Delegate Third Virginia Convention
- In office 1775–1775

Personal details
- Born: October 6, 1734 Caroline County, Virginia Colony
- Died: November 13, 1780 (aged 46) New York City, Province of New York
- Spouse: Mary Thornton
- Children: John Thornton Woodford
- Profession: Soldier, planter

Military service
- Allegiance: Kingdom of Great Britain United States
- Branch/service: Virginia Regiment (Virginia Colonial Militia) Continental Army
- Years of service: 1761–1780
- Rank: ensign, captain, colonel, Brigadier general
- Commands: 2nd Virginia Regiment, Virginia State Forces
- Battles/wars: French and Indian War; Cherokee Expedition; American Revolutionary War Battle of Great Bridge; Battle of Brandywine (WIA); Battle of Monmouth; Siege of Charleston (POW); ;

= William Woodford =

American Revolutionary War general (1734–1780)

William Woodford (October 6, 1734 – November 13, 1780) was a Virginia planter and militia officer who distinguished himself in the French and Indian War before becoming a general of the 2nd Virginia Regiment in the American Revolutionary War. He was captured at the Siege of Charleston, South Carolina and died of disease in New York City about six months later aboard a British prison ship.

==Early life==
William Woodford was born in Caroline County, Virginia Colony, in present-day Woodford. His father, Major William Woodford, may have emigrated to Essex County, Virginia by 1700 and became one of Governor Spotswood's Knights of the Golden Horseshoe. His grandfather, Dr. William Cocke, served Virginia as the Secretary of the Colony and a member of the governor's Council under Governor Spotswood. Woodford's great uncle was Mark Catesby, a famous English naturalist.

He married Mary Thornton, daughter of Col. John Thornton. She survived him by decades, dying in 1828. His wife's grandmother, Mildred Washington Gregory, was George Washington's aunt and godmother. They had a son, John Thornton Woodford (1765-1845), who married and had children. He served in the Virginia House of Delegates beginning in 1802, but his descendants moved to Kentucky.

==French and Indian War==
During the war, Woodford served as an ensign in Colonel George Washington's Virginia Regiment, and was later promoted to lieutenant in 1761. He served in the Cherokee Expedition, under William Byrd and Adam Stephen.

==American Revolutionary War==
As war with Great Britain loomed, William Woodford was a delegate to the Third Virginia Convention.

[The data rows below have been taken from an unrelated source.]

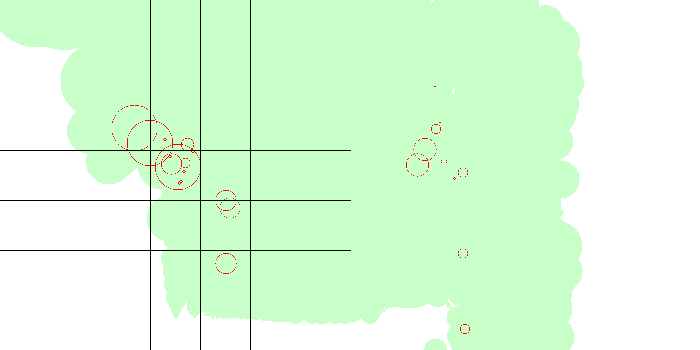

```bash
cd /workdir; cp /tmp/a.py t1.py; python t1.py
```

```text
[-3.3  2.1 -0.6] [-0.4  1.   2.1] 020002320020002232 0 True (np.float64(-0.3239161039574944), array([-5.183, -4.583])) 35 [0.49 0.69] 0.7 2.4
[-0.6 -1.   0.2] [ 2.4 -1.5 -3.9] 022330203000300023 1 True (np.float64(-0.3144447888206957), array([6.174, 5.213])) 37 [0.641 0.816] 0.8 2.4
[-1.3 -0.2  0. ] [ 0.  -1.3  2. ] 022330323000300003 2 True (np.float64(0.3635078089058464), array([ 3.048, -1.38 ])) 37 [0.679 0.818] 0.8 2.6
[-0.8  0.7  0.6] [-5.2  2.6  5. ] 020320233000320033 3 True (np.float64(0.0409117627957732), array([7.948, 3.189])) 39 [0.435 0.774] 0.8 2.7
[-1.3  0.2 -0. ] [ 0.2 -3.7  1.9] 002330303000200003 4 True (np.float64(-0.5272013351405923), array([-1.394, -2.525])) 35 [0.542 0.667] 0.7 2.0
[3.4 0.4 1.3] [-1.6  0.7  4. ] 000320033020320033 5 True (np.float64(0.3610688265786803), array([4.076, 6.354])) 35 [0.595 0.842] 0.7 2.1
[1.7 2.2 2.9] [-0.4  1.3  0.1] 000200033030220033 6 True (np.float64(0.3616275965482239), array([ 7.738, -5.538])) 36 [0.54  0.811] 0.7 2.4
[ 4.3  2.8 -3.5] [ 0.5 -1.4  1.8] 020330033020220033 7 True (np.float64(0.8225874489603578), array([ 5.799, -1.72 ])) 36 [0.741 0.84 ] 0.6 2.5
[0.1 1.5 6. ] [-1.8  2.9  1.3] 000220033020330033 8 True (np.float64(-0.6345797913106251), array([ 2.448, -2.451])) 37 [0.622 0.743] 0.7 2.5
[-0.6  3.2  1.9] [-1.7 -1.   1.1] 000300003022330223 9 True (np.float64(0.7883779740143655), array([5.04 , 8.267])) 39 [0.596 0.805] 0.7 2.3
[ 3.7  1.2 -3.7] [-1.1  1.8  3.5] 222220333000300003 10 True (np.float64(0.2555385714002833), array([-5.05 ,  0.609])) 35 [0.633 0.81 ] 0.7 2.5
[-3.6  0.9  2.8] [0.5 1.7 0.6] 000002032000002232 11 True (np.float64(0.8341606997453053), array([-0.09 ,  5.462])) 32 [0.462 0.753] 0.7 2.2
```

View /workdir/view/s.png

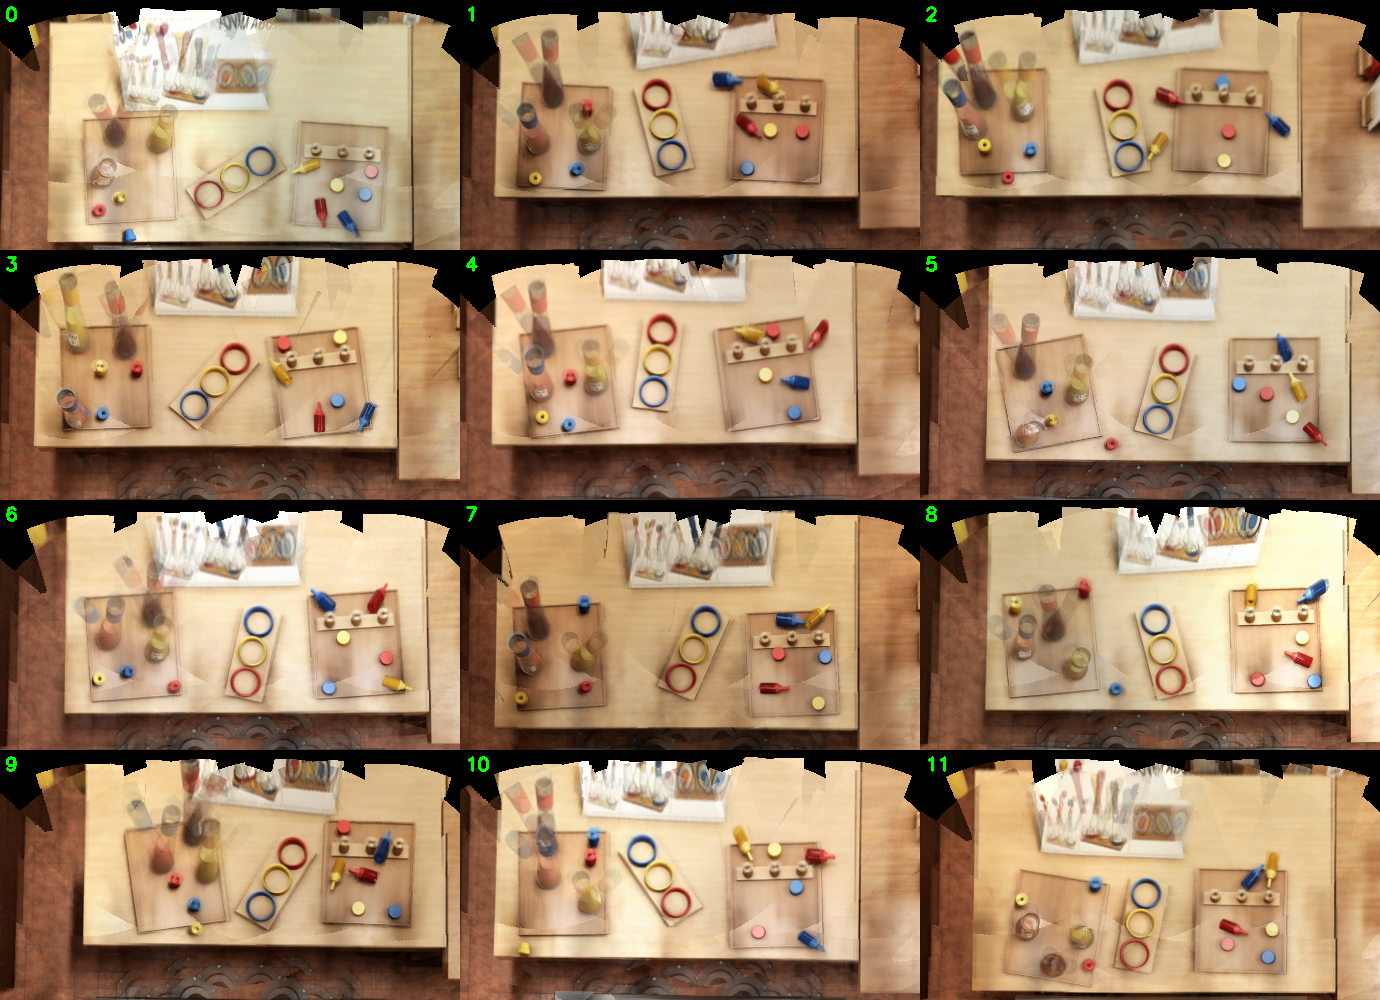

He there accepted a commission as colonel in command of the 2nd Virginia Regiment, of the Virginia provisional forces. Having fortified a passage across the Elizabeth River on the border of the Dismal Swamp leading into Norfolk, Woodford's forces drove the royal governor, Lord Dunmore, from the Norfolk peninsula in the Battle of Great Bridge on December 9, 1775. No Virginians died in the first significant battle of the Revolution on Virginia soil, although the Tory forces had 45 casualties.

Later in December 1776, the 2d Virginia Regiment was ordered to join Washington's main army in New Jersey. It became part of the Virginia Line of the Continental Army. William Woodford was promoted to brigadier general in February 1777. Woodford was wounded in September 1777 at the Battle of Brandywine, where he and his troops performed well. Recovering by June 28, 1778, Woodford led his brigade at the Battle of Monmouth, where, under the command of Nathanael Greene, he took control of a rise known as Comb's Hill and was able to pound the British left flank with artillery.

In late 1779, Woodford and his brigade were sent to join the Southern Continental Army and fought at the Siege of Charleston, where he and his unit were captured in May 1780.

==Death and legacy==

Coat of Arms of William Woodford

The British sent their prisoner William Woodford to New York City, where he died of disease, on board a British prison ship, on November 13, 1780. Woodford was buried with military honors at Trinity Church in Manhattan.

In the 1787 Virginia tax census, either his estate or his very young grandson, also William Woodford (1787-1831), was taxed for two horses, and his widow Mary Woodford was taxed for 10 adult and 15 younger slaves, as well as six horses, 19 cattle and a 4-wheeled chariot. Their son John Woodford would serve in the Virginia House of Delegates beginning in 1802.

Two counties in the United States were named in his honor: Woodford County, Illinois, and Woodford County, Kentucky.